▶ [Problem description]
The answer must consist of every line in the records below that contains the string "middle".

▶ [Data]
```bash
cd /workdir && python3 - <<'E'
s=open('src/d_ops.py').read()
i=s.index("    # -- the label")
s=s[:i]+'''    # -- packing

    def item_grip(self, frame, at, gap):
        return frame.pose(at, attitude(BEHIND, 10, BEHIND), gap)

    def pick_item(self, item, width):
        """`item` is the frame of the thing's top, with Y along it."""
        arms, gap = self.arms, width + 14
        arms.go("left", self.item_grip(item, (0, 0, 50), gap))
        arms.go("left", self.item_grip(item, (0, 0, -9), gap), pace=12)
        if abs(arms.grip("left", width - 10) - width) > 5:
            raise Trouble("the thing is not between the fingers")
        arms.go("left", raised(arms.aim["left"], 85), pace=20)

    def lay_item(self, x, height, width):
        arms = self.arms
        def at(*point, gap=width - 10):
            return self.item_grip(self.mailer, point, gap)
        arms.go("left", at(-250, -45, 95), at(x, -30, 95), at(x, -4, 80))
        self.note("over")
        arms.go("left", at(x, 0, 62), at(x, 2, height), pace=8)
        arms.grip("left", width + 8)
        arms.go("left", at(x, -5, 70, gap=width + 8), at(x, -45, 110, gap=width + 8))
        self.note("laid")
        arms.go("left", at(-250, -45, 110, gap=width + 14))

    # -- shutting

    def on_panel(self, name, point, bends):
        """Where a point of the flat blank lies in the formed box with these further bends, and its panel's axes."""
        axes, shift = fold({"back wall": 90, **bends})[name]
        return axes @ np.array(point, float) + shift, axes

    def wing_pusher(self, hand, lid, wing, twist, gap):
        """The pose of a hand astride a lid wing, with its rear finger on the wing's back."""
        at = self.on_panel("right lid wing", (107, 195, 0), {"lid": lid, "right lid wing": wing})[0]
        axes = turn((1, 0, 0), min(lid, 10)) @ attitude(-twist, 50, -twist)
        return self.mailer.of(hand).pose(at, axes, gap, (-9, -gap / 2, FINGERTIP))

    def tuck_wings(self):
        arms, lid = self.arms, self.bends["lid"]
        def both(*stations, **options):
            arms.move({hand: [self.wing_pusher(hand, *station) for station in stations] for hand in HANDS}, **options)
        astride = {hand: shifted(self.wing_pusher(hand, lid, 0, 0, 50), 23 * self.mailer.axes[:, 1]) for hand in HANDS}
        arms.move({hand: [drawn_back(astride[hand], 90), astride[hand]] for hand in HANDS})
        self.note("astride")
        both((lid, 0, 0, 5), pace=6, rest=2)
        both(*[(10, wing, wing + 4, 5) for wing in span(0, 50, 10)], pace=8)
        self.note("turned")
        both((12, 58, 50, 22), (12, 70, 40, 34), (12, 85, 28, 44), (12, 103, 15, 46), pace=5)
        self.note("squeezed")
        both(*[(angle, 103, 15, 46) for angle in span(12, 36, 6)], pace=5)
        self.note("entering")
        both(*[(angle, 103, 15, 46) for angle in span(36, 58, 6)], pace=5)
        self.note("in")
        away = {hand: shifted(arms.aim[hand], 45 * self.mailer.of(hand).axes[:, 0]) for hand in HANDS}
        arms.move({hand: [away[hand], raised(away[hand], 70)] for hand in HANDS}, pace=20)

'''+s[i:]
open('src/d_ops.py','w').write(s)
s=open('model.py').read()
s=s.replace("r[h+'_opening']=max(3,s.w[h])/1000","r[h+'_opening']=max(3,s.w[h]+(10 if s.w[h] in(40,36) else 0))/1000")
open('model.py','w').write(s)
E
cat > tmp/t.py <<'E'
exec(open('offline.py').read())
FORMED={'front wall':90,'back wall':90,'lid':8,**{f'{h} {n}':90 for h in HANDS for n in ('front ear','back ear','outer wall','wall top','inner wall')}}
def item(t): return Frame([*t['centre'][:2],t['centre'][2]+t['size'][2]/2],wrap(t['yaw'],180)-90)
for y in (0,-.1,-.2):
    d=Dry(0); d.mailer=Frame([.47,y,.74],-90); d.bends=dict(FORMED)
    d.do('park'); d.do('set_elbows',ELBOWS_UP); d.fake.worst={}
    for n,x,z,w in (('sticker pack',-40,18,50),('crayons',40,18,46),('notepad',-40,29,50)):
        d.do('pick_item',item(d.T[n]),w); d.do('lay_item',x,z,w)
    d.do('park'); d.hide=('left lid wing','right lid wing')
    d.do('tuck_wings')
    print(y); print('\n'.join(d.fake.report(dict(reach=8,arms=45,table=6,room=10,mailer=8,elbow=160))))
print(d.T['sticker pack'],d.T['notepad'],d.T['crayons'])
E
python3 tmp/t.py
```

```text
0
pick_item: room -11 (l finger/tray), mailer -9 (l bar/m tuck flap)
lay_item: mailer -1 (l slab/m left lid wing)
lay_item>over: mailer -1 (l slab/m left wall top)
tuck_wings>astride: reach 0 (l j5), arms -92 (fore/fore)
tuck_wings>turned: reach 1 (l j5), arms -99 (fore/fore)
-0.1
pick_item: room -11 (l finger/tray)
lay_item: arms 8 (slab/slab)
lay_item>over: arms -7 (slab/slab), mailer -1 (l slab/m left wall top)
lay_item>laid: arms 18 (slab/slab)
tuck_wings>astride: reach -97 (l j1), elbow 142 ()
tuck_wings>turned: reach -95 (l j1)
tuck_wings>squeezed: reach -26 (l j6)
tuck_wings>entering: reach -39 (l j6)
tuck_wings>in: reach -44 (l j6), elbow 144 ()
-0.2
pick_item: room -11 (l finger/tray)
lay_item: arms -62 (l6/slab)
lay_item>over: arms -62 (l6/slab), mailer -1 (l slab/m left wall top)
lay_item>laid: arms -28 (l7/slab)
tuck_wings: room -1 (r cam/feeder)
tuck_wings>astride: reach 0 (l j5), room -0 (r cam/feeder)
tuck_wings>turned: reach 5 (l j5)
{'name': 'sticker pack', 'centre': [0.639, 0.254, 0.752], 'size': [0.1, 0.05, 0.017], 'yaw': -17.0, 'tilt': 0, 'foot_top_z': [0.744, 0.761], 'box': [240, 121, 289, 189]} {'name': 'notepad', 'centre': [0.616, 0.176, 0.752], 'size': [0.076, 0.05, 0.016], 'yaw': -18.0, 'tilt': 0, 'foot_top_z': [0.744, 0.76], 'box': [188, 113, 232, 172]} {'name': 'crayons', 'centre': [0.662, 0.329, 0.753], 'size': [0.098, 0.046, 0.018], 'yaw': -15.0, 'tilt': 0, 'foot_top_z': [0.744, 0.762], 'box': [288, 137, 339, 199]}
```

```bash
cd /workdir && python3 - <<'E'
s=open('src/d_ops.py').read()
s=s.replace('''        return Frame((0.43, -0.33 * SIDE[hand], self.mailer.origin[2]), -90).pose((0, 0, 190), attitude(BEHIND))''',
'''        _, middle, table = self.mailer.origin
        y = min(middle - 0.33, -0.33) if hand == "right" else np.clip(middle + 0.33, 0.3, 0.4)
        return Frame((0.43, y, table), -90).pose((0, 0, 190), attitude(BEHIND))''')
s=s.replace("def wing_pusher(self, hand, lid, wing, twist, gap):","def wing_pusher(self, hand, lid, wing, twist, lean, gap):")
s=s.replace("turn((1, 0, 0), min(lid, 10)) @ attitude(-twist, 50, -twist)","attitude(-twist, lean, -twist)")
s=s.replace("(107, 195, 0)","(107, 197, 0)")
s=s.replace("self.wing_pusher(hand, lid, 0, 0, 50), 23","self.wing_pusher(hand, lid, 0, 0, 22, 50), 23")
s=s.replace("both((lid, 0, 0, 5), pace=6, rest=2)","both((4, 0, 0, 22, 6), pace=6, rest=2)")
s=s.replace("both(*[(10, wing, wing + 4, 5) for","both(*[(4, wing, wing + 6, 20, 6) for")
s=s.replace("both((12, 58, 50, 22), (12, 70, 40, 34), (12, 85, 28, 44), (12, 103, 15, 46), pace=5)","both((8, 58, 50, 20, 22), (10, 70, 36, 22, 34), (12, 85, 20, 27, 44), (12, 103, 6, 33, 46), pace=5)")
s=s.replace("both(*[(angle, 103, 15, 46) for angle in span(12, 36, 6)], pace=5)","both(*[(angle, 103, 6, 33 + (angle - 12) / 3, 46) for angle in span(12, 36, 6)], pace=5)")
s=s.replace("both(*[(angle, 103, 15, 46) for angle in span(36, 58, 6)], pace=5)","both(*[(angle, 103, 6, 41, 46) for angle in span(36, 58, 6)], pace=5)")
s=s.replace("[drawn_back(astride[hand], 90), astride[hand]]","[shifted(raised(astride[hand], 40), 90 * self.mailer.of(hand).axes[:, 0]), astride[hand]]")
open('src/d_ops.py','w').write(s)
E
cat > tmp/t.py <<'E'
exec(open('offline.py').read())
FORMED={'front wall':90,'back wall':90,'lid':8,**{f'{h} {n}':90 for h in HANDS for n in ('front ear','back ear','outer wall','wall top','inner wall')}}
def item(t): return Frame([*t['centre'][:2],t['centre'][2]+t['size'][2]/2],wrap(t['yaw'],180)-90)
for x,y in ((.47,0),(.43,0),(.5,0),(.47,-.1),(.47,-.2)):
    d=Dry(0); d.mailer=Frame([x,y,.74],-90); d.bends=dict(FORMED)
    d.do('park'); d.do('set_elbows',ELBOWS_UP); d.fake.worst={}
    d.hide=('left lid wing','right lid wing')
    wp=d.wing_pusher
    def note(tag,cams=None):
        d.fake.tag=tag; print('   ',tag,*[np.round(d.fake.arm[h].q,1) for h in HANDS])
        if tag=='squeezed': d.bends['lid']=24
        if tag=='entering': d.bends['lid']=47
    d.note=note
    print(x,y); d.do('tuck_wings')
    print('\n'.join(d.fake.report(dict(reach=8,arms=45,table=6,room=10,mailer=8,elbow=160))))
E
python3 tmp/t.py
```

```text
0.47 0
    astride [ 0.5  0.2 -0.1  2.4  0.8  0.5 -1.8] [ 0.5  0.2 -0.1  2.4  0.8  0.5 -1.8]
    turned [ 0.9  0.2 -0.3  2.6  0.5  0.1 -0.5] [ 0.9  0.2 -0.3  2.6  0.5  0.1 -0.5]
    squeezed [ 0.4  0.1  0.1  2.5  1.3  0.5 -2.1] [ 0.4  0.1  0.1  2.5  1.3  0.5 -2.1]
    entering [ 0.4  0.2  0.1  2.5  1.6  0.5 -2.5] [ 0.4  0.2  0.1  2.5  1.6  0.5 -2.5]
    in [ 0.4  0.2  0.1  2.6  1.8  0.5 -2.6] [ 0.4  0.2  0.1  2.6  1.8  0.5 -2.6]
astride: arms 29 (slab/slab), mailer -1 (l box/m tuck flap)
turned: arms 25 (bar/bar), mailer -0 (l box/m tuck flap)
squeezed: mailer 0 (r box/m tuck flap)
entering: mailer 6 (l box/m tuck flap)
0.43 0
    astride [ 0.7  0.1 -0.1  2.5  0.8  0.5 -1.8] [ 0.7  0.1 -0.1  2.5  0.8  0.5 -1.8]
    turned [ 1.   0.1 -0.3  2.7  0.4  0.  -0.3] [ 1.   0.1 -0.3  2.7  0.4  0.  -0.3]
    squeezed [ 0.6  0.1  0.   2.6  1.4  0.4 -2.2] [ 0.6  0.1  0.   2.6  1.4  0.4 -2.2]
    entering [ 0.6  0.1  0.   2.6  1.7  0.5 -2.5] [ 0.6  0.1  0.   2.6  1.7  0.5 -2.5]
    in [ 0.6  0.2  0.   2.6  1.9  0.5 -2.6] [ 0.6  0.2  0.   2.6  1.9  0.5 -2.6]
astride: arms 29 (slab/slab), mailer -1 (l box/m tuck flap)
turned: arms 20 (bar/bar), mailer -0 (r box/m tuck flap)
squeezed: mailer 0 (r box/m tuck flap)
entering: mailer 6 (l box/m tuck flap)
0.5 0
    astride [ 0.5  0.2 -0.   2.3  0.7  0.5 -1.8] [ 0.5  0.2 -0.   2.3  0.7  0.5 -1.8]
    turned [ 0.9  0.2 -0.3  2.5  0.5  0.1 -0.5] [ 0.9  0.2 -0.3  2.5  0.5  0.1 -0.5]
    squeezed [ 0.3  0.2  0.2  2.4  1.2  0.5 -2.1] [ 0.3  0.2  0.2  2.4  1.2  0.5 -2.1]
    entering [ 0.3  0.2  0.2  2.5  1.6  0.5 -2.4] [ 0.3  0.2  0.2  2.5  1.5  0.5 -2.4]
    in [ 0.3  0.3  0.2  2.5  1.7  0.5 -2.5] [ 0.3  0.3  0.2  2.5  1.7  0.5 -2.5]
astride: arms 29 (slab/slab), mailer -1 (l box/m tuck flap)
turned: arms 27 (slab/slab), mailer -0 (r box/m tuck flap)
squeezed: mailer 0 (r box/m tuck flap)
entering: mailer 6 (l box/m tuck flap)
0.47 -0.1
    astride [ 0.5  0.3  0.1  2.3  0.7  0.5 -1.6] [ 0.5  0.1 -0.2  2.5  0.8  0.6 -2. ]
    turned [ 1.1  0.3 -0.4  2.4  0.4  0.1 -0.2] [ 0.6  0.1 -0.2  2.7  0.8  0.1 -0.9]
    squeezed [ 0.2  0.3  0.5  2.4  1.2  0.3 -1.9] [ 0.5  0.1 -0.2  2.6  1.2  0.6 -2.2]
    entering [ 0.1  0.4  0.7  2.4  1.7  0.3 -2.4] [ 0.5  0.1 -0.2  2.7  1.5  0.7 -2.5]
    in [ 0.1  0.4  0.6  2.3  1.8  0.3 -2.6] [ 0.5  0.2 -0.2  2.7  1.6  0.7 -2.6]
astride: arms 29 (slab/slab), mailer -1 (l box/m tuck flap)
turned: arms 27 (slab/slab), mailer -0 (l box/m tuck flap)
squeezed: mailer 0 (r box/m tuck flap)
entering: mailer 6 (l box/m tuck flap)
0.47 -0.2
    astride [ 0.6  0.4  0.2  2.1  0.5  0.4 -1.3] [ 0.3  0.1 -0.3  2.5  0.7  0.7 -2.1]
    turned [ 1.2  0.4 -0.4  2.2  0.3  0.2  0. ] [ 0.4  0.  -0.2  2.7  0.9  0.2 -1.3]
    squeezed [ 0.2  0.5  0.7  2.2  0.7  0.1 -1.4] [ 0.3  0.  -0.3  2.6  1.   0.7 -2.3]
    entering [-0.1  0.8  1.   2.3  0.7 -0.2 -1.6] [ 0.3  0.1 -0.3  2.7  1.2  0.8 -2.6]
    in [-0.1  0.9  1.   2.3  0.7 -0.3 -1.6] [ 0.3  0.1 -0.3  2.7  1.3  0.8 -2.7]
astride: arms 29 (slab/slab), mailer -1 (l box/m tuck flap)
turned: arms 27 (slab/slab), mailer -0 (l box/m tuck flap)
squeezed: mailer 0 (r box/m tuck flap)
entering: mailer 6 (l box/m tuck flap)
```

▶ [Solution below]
'''        _, middle, table = self.mailer.origin
        y = min(middle - 0.33, -0.33) if hand == "right" else np.clip(middle + 0.33, 0.3, 0.4)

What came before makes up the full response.